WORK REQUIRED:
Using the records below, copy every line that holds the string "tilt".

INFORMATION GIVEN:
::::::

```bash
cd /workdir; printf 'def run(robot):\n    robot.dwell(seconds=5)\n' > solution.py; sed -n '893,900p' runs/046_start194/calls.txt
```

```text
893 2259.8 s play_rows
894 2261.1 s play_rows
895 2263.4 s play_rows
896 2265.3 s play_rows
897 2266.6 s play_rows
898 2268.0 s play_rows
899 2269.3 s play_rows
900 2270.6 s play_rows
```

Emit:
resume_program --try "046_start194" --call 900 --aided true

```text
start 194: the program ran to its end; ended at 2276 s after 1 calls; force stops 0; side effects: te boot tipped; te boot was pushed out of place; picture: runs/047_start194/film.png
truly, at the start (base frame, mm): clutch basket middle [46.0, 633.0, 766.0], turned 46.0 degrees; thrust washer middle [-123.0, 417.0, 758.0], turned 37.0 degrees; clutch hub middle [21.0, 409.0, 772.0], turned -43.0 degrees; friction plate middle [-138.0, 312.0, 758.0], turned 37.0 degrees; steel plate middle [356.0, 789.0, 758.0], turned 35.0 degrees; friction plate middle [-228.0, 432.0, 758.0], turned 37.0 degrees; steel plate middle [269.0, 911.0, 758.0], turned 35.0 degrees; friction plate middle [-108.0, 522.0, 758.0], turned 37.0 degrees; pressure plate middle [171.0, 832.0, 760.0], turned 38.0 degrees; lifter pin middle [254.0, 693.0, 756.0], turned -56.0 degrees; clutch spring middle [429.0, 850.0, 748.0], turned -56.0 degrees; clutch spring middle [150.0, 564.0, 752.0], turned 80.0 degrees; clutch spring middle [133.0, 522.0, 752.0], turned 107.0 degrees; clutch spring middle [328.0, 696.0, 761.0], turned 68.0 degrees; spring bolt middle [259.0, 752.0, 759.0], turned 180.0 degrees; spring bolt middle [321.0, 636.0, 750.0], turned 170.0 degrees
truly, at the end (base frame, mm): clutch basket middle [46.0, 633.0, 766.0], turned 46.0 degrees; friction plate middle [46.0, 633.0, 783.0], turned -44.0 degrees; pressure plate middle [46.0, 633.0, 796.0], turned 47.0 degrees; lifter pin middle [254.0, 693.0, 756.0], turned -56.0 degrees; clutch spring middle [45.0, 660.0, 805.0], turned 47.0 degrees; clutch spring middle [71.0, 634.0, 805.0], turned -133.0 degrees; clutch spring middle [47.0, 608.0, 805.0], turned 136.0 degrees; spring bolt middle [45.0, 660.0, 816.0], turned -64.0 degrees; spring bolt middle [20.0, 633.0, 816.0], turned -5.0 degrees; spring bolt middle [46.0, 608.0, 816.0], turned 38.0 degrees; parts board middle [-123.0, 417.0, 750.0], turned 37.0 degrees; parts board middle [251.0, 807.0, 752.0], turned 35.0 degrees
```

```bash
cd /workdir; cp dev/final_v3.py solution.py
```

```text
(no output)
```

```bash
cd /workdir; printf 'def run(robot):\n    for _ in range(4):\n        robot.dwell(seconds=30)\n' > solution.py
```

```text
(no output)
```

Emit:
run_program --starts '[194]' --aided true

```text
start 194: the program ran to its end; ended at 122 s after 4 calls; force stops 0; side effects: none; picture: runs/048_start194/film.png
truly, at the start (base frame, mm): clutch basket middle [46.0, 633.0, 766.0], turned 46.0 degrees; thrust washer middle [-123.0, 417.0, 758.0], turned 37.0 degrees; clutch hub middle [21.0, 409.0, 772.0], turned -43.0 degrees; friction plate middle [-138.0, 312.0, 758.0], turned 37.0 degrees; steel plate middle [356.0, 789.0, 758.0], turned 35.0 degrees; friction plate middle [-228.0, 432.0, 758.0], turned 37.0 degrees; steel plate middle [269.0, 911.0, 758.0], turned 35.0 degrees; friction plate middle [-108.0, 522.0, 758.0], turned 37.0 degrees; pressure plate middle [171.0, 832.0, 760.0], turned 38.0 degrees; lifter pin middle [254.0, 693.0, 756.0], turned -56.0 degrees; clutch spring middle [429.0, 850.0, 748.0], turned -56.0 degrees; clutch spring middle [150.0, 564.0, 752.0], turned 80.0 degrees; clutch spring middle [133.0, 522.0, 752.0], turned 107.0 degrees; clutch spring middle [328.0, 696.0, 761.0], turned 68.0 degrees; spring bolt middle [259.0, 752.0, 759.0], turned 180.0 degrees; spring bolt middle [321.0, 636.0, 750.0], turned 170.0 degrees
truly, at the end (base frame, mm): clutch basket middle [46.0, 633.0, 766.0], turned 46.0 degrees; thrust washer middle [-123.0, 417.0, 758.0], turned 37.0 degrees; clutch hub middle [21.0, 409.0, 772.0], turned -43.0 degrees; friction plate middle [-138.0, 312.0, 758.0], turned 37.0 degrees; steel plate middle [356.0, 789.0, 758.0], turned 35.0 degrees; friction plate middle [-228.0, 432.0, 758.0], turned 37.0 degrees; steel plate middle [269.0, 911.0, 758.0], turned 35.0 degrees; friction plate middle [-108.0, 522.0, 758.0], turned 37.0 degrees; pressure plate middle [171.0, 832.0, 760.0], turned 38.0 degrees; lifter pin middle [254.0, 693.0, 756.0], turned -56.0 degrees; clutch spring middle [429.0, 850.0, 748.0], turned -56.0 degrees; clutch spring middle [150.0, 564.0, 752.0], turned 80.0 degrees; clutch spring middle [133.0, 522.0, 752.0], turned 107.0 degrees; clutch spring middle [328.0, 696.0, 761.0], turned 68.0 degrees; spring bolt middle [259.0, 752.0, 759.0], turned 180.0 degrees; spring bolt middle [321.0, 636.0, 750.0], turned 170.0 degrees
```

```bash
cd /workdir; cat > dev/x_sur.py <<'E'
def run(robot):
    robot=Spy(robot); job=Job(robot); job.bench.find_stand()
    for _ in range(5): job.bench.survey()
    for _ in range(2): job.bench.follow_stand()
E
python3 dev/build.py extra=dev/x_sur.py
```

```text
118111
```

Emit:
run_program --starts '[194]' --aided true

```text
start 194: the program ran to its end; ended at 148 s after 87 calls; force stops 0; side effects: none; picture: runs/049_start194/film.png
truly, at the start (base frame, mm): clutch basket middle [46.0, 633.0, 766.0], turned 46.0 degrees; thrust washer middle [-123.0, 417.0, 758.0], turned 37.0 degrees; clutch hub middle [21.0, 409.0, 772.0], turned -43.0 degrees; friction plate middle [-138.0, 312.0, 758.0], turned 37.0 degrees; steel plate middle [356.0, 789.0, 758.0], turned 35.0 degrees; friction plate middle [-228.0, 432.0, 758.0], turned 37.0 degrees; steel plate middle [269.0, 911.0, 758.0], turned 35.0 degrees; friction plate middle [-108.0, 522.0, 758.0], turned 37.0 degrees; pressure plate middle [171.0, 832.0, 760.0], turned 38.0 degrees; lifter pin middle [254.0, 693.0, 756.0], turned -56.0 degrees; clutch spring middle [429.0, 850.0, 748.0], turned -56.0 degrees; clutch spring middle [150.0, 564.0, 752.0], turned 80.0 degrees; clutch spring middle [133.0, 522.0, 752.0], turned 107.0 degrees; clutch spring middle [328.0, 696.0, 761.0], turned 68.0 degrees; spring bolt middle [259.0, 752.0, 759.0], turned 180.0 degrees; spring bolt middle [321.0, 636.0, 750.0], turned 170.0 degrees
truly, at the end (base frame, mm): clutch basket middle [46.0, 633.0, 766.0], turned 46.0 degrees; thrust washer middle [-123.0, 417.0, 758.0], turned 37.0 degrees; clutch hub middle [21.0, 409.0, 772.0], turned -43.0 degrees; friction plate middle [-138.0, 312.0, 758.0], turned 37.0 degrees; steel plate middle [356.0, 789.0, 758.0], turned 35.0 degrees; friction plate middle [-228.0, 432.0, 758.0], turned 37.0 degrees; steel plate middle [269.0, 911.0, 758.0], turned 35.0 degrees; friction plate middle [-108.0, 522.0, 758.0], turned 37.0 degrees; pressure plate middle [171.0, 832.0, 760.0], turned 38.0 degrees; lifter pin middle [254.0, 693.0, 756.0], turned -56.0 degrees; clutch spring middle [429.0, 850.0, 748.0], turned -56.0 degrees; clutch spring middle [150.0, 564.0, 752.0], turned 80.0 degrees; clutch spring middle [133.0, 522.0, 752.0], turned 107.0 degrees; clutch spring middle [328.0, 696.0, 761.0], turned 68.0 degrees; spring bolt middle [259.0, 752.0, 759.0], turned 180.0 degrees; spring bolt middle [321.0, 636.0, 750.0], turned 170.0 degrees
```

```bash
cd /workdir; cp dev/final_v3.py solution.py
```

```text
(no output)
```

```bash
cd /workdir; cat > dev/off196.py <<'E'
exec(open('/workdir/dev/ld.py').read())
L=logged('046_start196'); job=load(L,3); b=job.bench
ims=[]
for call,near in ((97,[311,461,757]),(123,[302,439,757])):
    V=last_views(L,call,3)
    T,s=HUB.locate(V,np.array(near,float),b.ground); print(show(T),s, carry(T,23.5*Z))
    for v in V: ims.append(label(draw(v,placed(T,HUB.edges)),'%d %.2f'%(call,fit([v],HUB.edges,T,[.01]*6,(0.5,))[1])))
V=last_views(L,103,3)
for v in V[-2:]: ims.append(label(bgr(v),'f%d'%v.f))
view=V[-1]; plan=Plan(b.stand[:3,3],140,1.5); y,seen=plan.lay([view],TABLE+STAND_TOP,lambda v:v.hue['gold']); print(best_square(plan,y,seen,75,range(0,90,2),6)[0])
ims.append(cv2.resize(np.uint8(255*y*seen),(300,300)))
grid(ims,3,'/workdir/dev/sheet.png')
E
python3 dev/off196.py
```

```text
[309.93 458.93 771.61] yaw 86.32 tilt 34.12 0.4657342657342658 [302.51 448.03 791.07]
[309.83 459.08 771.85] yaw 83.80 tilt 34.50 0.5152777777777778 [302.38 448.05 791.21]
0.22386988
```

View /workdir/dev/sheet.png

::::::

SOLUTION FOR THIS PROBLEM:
[309.93 458.93 771.61] yaw 86.32 tilt 34.12 0.4657342657342658 [302.51 448.03 791.07]
[309.83 459.08 771.85] yaw 83.80 tilt 34.50 0.5152777777777778 [302.38 448.05 791.21]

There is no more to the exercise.